A Sense for Chemical Care

When anthropologists and other social scientists attend to chemical and industrial risks, we often focus on how toxics produce illness and disease through exposures that are sensorial, community-based, and derived from infrastructure. Embodied sense for chemicals has also informed different kinds of social and political action, a phenomenon well documented in environmental justice literatures. Whereas earlier scholarship spoke of particular sites and places as specifically toxic, more recently, scholars have gestured towards a much broader landscape woven by industrial legacies, economic logics, and an eerie mix of refusing to acknowledge and just plain ignorance of how 20th century infrastructures are killing us (Shapiro 2015; Jain 2013; Fortun 2012; Parr 2010).
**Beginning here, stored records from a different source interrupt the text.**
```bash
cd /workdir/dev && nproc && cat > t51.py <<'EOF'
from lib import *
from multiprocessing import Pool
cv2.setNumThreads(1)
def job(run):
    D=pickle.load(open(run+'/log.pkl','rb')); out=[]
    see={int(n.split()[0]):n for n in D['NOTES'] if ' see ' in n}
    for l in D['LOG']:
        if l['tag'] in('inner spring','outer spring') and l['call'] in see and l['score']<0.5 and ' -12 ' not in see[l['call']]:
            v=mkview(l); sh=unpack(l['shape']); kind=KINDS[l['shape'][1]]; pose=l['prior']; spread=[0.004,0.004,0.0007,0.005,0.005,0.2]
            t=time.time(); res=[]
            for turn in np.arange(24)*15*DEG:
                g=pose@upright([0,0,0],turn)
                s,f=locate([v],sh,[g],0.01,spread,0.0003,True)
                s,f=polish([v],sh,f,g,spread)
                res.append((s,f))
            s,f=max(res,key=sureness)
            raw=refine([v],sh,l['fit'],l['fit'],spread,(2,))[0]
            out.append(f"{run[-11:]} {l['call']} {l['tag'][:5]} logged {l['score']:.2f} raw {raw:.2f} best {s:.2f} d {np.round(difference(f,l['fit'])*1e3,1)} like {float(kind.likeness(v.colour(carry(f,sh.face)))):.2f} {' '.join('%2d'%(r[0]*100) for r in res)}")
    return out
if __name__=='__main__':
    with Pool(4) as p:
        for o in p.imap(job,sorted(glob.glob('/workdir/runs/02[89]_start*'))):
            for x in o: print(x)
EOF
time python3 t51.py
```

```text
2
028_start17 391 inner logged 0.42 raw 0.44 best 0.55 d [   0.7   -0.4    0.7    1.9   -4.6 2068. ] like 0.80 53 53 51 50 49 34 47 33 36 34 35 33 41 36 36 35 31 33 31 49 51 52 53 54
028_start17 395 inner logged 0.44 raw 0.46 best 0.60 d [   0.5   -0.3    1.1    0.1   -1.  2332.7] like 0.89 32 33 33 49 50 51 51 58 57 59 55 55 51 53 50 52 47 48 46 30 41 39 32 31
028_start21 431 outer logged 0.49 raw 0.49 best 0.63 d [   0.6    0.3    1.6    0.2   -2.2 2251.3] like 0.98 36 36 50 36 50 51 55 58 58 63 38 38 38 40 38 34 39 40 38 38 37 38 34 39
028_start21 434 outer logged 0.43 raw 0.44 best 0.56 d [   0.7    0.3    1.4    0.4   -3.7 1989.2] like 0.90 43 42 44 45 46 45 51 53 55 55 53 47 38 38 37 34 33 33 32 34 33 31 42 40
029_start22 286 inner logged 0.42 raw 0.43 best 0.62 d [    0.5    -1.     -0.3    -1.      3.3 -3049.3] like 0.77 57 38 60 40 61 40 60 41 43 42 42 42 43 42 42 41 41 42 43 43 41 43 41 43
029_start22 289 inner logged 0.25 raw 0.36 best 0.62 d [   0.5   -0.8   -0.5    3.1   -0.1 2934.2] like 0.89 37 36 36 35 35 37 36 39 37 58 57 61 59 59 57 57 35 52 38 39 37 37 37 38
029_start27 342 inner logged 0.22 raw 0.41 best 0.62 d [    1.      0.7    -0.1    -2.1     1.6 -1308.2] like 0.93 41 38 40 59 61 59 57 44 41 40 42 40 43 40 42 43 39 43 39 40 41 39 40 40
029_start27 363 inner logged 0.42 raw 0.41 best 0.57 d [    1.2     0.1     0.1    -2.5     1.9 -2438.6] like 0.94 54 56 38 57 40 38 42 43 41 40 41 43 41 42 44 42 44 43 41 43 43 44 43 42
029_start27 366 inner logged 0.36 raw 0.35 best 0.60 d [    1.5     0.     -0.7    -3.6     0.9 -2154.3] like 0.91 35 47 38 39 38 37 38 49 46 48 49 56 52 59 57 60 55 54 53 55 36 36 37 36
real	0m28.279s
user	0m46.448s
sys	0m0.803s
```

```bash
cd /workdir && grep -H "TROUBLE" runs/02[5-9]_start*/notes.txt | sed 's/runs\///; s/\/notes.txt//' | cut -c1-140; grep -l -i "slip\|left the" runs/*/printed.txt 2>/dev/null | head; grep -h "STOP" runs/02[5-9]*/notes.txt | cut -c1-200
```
Shapiro, for example, describes how formaldehyde off-gasses in FEMA trailers “accumulate in the bodies of the exposed and reorient them to the molecular constituents of the air and the domestic infrastructure from which such chemicals emanate” (2015: 370). Attunement to the “chemical sublime,” Shapiro writes, gives rise to “molecular and relational appreciations” that point to embodied vulnerabilities. For those who suffer from chronic illnesses produced by toxics, it is “by virtue of this very capacity to be chemically wounded, even minutely so, that bodies bear revelatory power.”

 Image 1: @yb_woodstock, “cloudy but shiny.” May 24, 2011.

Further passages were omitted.